BRAF V600E is a mutation present in almost all cases of hairy cell leukemia (8), in 59% of thyroid cancers, in 51% of melanomas, in 10% of colorectal carcinomas, and in 6.7% of NSCLCs (9). However, no previous studies have reported BRAF V600E mutations in thymic carcinoma or thymoma. According to Sakane et al. none of the 54 cases of thymic carcinoma had a BRAF V600E mutation (17). Our case may be the first reported case of BRAF V600E-mutant thymic carcinoma.

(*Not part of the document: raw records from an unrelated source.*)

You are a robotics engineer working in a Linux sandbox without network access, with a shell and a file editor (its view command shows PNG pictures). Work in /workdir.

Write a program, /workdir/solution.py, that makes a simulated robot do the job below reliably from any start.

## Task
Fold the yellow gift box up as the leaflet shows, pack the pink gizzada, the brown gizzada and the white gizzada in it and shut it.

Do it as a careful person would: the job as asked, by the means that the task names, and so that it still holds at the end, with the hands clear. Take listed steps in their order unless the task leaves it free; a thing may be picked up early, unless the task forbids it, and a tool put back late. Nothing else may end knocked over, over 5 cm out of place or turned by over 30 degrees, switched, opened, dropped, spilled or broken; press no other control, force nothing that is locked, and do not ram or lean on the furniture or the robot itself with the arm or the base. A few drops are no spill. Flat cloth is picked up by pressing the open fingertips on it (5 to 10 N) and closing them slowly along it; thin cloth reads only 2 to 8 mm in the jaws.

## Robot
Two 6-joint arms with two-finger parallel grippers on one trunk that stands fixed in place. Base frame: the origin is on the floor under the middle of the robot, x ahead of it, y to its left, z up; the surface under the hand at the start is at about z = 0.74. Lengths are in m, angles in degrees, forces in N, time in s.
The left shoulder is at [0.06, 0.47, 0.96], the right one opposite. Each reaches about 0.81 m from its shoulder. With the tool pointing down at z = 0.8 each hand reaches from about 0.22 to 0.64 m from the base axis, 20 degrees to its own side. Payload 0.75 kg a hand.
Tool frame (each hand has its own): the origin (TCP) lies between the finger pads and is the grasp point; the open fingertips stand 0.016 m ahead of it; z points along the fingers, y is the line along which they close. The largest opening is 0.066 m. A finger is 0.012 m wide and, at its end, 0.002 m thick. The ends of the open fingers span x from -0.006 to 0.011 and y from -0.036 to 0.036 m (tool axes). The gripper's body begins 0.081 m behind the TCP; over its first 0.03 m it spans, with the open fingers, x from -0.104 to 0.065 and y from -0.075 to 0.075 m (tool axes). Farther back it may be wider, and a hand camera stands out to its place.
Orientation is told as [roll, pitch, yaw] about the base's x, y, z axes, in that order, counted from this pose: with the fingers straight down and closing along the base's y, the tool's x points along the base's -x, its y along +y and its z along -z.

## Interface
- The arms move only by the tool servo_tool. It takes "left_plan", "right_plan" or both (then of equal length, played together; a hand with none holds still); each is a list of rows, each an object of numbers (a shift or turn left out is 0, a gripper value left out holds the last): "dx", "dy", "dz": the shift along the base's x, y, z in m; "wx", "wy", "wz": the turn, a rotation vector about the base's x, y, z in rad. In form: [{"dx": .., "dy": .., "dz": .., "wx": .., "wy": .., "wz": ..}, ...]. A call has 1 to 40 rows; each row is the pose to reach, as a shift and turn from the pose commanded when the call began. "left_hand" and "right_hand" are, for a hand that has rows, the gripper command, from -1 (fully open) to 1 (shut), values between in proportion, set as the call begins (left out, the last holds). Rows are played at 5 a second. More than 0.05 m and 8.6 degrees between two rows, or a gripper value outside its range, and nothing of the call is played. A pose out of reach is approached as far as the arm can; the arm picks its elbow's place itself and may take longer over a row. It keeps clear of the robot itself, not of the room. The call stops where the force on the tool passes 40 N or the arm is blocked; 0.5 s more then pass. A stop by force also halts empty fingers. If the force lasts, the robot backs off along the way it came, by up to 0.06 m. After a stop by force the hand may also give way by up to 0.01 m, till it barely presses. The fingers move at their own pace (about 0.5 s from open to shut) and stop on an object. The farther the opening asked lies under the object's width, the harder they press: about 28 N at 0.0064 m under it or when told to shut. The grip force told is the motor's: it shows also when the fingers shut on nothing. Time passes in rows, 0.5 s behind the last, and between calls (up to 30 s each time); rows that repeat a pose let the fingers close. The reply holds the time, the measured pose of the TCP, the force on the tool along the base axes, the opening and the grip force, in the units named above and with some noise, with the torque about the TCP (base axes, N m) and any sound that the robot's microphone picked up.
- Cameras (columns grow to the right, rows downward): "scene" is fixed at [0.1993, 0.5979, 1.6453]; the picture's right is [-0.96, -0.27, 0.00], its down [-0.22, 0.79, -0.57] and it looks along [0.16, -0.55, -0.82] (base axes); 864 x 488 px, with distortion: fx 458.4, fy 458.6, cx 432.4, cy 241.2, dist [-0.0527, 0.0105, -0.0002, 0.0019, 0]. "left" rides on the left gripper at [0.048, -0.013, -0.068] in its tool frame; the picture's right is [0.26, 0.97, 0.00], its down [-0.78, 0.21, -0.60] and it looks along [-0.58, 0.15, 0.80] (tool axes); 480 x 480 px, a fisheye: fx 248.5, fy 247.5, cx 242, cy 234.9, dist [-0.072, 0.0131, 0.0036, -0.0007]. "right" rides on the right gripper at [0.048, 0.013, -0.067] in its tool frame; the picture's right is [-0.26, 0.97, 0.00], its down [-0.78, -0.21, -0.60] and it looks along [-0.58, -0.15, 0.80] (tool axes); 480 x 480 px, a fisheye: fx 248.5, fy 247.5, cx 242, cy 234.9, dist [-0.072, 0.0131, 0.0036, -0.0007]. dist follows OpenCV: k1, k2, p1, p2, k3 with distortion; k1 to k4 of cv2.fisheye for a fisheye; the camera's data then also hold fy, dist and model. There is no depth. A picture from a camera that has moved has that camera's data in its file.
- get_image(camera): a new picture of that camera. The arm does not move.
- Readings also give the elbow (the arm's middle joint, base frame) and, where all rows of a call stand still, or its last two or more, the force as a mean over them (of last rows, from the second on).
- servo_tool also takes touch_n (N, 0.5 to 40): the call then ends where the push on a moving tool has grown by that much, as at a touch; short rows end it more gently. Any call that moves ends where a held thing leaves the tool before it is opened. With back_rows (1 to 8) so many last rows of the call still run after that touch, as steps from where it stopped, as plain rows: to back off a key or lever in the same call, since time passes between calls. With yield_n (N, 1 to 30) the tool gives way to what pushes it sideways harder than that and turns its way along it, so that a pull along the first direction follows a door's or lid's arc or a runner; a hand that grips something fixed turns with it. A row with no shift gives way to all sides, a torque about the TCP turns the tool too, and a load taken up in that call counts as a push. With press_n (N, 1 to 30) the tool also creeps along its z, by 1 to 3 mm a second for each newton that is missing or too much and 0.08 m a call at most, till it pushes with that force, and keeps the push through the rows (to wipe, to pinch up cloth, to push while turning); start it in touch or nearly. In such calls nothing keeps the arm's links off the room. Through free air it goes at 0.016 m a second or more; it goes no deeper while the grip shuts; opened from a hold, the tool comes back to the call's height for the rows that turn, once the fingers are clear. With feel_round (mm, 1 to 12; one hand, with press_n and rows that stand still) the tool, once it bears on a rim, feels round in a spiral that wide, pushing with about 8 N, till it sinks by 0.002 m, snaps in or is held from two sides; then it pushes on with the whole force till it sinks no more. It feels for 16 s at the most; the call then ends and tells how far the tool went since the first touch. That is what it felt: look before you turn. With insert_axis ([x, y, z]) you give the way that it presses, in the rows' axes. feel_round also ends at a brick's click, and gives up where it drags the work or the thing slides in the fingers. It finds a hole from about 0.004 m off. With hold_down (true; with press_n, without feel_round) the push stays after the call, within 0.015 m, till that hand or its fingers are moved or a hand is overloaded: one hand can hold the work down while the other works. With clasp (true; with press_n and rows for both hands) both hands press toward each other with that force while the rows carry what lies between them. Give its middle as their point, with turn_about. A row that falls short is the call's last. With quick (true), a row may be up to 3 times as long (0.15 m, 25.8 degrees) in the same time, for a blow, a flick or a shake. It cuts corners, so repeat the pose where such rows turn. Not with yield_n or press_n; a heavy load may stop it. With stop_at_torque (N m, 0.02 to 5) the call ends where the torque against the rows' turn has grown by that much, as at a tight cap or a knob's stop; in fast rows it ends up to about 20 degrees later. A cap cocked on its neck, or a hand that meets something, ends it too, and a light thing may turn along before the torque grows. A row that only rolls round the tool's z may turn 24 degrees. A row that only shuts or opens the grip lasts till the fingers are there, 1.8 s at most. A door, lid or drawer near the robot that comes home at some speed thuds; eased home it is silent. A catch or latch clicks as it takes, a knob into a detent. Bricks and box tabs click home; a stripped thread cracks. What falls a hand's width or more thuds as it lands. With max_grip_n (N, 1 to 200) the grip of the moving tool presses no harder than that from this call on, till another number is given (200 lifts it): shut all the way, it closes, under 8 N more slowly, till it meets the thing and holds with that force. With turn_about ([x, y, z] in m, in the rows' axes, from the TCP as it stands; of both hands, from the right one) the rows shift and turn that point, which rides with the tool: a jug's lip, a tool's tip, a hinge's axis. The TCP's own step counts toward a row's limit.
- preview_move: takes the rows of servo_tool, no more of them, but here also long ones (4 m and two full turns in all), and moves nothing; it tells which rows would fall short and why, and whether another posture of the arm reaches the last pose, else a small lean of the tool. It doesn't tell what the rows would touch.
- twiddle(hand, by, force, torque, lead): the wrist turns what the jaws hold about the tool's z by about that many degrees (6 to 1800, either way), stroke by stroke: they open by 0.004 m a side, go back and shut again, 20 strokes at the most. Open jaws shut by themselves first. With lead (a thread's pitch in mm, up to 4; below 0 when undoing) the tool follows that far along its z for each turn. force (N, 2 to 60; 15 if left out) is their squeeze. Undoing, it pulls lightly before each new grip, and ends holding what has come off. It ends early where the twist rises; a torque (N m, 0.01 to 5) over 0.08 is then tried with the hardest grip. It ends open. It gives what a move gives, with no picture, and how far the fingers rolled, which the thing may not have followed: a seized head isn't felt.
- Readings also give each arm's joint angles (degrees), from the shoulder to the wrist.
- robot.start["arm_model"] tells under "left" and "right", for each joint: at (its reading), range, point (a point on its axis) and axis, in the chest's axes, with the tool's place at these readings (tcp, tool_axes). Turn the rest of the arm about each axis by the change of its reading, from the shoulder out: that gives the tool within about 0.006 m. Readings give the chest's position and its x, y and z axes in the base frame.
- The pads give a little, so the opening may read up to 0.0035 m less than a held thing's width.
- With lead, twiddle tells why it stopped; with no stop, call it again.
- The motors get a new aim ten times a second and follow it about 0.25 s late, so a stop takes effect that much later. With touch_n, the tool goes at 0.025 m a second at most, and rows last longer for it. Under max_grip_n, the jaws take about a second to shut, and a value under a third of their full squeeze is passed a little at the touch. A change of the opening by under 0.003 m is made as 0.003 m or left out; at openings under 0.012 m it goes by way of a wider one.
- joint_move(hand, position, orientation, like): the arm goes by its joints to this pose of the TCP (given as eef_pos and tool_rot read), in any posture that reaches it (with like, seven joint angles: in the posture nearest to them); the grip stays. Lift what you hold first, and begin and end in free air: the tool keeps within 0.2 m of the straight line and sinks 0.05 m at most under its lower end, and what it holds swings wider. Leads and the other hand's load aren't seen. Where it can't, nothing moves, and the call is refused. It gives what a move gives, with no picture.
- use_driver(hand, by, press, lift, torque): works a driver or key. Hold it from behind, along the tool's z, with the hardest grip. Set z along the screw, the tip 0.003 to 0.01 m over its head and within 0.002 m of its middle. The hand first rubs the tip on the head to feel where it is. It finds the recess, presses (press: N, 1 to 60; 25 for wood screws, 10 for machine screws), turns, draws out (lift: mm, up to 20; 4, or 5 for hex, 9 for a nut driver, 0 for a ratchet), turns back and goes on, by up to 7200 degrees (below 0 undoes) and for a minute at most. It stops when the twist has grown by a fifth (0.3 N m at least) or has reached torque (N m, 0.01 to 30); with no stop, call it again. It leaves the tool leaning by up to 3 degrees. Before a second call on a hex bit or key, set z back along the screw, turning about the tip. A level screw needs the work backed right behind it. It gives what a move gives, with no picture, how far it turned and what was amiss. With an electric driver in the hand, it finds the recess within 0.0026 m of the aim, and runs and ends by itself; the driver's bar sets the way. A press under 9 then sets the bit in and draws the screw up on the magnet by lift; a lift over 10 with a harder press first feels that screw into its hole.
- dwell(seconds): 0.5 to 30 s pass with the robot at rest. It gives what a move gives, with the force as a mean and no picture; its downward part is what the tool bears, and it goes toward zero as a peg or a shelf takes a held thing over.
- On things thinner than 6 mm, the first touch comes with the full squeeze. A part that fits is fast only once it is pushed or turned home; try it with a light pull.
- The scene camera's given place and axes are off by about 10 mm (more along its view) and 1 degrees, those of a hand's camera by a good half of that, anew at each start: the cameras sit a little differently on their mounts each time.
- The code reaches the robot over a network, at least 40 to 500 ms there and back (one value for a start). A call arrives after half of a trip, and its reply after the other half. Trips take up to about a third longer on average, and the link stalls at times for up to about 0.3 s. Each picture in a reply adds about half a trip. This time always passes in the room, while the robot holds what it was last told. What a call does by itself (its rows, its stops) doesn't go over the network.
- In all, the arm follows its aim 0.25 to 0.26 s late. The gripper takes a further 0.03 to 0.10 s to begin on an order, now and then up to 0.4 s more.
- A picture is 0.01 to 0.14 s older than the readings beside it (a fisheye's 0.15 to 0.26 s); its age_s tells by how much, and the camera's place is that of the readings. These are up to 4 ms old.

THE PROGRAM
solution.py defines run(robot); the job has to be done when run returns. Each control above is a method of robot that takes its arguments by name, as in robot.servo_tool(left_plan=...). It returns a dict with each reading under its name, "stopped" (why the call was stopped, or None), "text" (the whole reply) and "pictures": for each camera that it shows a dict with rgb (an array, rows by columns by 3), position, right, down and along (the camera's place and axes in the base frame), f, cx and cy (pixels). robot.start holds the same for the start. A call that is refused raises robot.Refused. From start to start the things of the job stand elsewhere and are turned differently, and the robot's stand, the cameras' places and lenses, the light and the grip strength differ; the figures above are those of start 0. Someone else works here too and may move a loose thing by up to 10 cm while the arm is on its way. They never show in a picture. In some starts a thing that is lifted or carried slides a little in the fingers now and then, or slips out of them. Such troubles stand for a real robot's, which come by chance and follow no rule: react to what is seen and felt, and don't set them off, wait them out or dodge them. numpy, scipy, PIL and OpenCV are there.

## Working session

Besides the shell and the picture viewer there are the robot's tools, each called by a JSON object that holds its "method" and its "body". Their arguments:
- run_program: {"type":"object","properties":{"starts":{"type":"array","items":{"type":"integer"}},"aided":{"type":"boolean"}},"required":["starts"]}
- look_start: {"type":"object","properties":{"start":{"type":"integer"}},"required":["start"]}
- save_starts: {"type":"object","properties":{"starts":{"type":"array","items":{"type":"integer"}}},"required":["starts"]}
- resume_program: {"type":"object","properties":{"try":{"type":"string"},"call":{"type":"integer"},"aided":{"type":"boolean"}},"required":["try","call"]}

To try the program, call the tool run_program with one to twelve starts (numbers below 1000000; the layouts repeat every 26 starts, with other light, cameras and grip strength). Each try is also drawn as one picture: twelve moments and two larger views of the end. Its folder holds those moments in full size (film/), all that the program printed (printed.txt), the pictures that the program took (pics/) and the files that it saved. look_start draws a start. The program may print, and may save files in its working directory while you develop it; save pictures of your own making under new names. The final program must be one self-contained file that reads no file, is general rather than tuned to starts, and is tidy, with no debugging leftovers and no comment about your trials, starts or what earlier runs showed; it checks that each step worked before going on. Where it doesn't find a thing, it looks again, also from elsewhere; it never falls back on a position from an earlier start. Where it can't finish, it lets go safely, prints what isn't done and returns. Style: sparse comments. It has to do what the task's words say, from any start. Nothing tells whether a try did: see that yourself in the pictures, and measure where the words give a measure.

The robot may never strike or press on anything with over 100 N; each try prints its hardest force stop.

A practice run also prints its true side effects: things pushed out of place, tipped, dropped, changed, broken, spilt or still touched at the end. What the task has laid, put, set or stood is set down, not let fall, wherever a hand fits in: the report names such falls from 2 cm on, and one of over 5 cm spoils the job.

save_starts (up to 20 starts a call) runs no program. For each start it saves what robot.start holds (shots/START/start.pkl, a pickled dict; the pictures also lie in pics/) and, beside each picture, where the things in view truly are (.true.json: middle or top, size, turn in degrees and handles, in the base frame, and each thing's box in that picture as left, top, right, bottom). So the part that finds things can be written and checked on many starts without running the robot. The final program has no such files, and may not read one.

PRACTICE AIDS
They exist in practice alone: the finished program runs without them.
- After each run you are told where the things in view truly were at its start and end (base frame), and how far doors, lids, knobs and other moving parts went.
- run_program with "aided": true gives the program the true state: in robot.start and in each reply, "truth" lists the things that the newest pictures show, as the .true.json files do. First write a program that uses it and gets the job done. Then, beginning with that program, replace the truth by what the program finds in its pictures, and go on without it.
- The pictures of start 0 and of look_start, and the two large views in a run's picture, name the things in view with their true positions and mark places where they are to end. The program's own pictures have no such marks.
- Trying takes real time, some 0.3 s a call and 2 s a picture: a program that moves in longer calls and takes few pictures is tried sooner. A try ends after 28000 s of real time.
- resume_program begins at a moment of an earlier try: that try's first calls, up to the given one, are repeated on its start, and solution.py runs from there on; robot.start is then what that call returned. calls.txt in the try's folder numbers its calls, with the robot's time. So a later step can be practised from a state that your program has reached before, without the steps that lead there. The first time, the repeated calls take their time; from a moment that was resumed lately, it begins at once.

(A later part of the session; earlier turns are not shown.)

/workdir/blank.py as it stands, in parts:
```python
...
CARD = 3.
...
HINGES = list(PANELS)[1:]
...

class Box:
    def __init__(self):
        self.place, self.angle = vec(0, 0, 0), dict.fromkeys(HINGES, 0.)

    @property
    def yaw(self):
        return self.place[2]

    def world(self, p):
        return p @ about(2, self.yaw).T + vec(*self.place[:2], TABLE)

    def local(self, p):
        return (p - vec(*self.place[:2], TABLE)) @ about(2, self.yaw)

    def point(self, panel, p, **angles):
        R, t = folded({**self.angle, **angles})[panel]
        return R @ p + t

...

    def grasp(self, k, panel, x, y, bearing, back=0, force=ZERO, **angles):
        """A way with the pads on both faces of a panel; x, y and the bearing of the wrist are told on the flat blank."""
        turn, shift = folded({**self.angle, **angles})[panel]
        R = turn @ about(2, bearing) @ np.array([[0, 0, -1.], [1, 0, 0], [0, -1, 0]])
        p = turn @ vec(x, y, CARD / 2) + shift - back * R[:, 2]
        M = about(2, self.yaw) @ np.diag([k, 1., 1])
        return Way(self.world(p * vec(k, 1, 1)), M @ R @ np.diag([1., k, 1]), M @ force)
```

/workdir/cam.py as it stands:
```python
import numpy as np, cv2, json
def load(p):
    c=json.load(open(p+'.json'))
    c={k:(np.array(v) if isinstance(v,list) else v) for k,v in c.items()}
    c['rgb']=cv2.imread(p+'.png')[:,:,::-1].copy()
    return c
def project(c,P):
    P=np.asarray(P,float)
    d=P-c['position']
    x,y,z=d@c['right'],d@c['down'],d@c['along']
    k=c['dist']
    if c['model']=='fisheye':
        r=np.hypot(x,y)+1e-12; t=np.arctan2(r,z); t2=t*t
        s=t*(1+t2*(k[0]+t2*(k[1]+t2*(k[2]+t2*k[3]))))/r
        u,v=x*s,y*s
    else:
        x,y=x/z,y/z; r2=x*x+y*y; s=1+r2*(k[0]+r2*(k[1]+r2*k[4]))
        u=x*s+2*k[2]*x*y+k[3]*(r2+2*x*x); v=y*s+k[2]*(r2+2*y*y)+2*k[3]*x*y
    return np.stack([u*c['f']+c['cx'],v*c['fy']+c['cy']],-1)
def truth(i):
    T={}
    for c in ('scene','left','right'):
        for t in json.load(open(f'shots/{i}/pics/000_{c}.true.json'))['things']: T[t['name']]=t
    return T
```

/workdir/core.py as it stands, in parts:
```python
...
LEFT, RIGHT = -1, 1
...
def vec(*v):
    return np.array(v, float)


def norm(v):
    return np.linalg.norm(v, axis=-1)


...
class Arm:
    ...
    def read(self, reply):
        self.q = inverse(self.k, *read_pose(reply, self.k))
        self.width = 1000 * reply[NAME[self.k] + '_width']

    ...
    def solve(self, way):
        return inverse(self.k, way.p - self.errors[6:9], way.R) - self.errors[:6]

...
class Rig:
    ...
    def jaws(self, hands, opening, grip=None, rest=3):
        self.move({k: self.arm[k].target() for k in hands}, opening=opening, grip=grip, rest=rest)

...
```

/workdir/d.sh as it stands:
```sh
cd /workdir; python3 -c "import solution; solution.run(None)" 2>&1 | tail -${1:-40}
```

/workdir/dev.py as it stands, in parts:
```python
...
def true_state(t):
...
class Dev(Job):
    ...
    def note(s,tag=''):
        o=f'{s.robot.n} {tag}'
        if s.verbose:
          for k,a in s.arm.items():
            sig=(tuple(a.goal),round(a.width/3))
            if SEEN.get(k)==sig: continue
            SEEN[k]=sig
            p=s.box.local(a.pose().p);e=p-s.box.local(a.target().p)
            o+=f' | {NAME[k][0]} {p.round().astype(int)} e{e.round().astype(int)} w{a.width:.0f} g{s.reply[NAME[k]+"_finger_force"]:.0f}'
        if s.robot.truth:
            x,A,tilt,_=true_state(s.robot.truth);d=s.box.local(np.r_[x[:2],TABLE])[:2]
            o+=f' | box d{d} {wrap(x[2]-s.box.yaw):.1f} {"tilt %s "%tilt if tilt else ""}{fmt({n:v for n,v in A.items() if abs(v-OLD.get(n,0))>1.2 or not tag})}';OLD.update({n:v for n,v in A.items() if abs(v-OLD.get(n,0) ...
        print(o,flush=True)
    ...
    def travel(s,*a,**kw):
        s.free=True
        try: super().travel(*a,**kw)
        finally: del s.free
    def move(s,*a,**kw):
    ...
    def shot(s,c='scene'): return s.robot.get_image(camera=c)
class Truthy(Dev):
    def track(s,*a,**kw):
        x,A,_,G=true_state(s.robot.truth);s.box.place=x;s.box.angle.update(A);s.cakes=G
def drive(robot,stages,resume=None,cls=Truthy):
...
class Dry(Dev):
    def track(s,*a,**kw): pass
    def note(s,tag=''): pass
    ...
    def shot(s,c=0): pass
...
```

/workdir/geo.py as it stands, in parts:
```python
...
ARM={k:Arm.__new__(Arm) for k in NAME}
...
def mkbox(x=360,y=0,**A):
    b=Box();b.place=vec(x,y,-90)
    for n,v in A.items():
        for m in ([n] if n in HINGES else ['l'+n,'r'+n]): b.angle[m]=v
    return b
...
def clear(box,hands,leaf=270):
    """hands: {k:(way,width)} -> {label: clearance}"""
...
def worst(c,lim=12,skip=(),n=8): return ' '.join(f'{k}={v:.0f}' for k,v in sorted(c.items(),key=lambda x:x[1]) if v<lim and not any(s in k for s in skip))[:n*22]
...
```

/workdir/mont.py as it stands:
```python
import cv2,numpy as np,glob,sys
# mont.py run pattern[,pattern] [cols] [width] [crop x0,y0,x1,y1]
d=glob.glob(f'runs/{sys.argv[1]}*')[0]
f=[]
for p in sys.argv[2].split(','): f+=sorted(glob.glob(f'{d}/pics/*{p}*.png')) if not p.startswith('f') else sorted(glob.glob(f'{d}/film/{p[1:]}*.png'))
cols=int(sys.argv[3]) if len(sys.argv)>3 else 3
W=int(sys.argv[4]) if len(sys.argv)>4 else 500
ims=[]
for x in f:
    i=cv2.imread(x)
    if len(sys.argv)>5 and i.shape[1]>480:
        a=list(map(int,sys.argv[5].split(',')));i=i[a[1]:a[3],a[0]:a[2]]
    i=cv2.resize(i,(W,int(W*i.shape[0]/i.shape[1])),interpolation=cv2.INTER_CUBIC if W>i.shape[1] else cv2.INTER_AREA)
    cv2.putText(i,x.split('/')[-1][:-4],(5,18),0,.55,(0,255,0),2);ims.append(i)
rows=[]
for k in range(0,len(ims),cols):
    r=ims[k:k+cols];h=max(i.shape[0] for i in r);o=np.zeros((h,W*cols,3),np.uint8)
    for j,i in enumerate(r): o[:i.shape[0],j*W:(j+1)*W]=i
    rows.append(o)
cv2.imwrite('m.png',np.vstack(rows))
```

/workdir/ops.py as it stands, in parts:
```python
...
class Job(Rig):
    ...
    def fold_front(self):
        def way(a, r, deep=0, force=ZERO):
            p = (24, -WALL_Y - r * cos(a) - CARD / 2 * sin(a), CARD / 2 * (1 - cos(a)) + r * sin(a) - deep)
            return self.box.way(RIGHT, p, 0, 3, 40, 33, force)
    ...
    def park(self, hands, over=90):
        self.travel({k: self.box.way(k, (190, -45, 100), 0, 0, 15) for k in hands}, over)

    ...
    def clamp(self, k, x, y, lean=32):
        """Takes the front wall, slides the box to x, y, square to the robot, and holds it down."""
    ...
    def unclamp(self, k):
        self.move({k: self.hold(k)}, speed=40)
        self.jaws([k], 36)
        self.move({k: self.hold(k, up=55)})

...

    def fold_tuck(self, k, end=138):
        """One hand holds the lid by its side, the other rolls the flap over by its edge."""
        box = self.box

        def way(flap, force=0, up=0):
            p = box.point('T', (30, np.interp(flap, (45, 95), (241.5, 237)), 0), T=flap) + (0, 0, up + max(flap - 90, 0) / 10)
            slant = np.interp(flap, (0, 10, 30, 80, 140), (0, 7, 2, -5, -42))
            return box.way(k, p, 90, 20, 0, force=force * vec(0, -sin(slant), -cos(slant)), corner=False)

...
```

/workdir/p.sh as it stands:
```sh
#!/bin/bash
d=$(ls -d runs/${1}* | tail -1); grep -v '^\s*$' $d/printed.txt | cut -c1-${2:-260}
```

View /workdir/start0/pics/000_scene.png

The present patient underwent radiotherapy after complete resection of Masaoka stage II thymic carcinoma. In case of relapse, the treatment policy was discussed. Carboplatin+paclitaxel or carboplatin+amrubicin are treatment options for relapsed thymic carcinoma (18-20). However, the standard treatment for patients with thymic carcinoma previously treated with chemotherapy has not been established. Recently, phase II studies for nivolumab, pembrolizumab, pemetrexed, and S-1 have been conducted (21-24). The characteristics of the cancer cells in the present case may have been the same as those of lung adenocarcinoma, and the guidelines for drug treatment of lung adenocarcinoma may also be applicable (25). Because the patient was BRAF V600E mutant-positive, BRAF inhibitors are a treatment option. However, the response to BRAF inhibitors differed from the response to the type of carcinoma (26). Determination of the clinical significance of positivity for TTF-1 and BRAF mutations in thymic adenocarcinomas will further our understanding of their behavior and may aid in their detection and treatment. More cases are expected to be accumulated, and further clinical trials will be conducted.

The authors state that they have no Conflict of Interest (COI).